4. Structuur van een beleidsartikel

De structuur van de beleidsartikelen is volgens de Rijksbegrotingvoorschriften opgesteld. In de beleidsartikelen zal worden uitgegaan van integrale beleidsdoelstellingen, ongeacht of het daarbij gaat om financiering met premie- of begrotingsmiddelen. Wel wordt in de structuur van het artikel de eigenheid van de verzekeringsuitgaven en daarmee samenhangende verantwoordelijkheden en bevoegdheden tot uitdrukking gebracht. Dit betekent concreet dat:

– De verzekerings/premie-uitgaven geen deel uitmaken van het wetslichaam en de begrotingsstaat;

– De begrotings- en premie-uitgaven in de beleidsartikelen in aparte budgettaire tabellen worden vermeld en de tabel budgetflexibiliteit uitsluitend van toepassing is op de begrotingsuitgaven;

– Het verschil in verantwoordelijkheden tussen enerzijds de begrotingsuitgaven en anderzijds de verzekeringsuitgaven komt tot uitdrukking in de sturingsmogelijkheden van de Minister van VWS. Bijvoorbeeld in relatie tot de eigen verantwoordelijkheid van de zorgverzekeraars en de zorgaanbieders zijn de mogelijkheden van een andere orde dan in het kader van een rechtstreeks subsidierelatie tussen de Minister van VWS en een gesubsidieerde instelling. Daarom wordt een onderscheid aangebracht in de beschrijving van het instrumentarium van mijn ministerie.
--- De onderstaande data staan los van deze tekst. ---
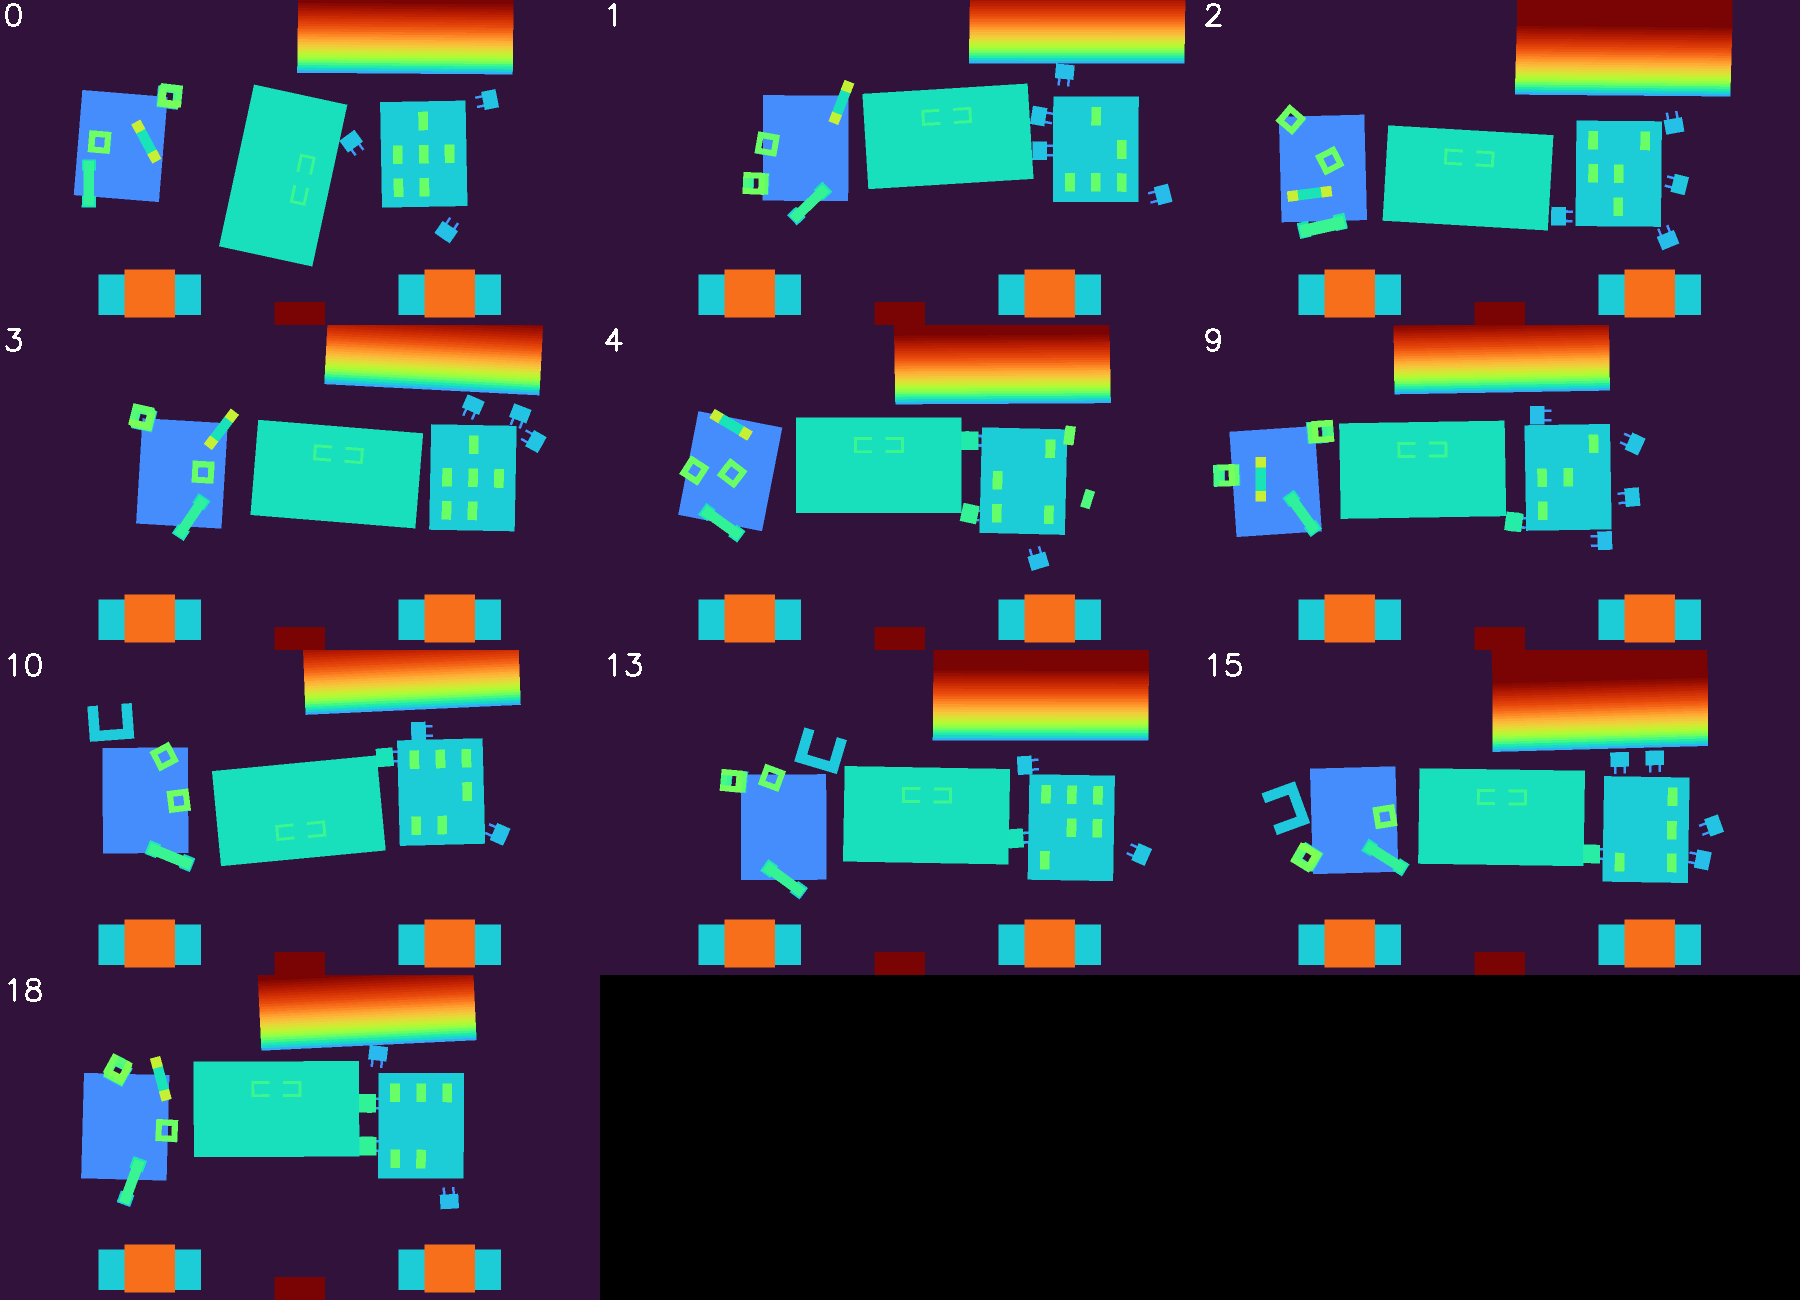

Er zal onderscheid worden gemaakt tussen het instrumentarium dat met begrotingsmiddelen wordt gefinancierd en het instrumentarium dat wordt ingezet ter sturing van de premie-uitgaven.

Verder zullen de gebruikelijke bijlagen in de begroting conform de Rijksbegrotingvoorschriften worden gehandhaafd.

5. Verdere ontwikkeling

De nieuwe artikelindeling en daarmee de integratie van de begroting en de Zorgnota zal in de begroting 2004 tot uitdrukking komen. De integratie heeft consequenties voor de begrotingsadministratie van VWS. De nieuwe artikelindeling is voor een belangrijk deel sectorgewijs ingedeeld. In het licht van de functionalisering en ontschotting van de AWBZ (zie paragraaf 3) en de modernisering van de care zal worden bezien in hoeverre de indeling van de begroting hierop verder aangepast dient te worden. Dit zal zonodig in de begroting 2005 worden verwerkt. Daarin zal ik ook rekening houden met eventuele wensen van de Tweede Kamer.

Het voornemen is om over het begrotingsjaar 2004 een geïntegreerd jaarverslag en Jaarbeeld Zorg op te stellen. Dit document verschijnt dan op de derde woensdag in mei 2005. Verder worden de mogelijkheden bezien van de integratie van de 1e suppletore wet met de Voorjaarsbrief Zorg en van de 2e suppletore wet met de Najaarsbrief Zorg.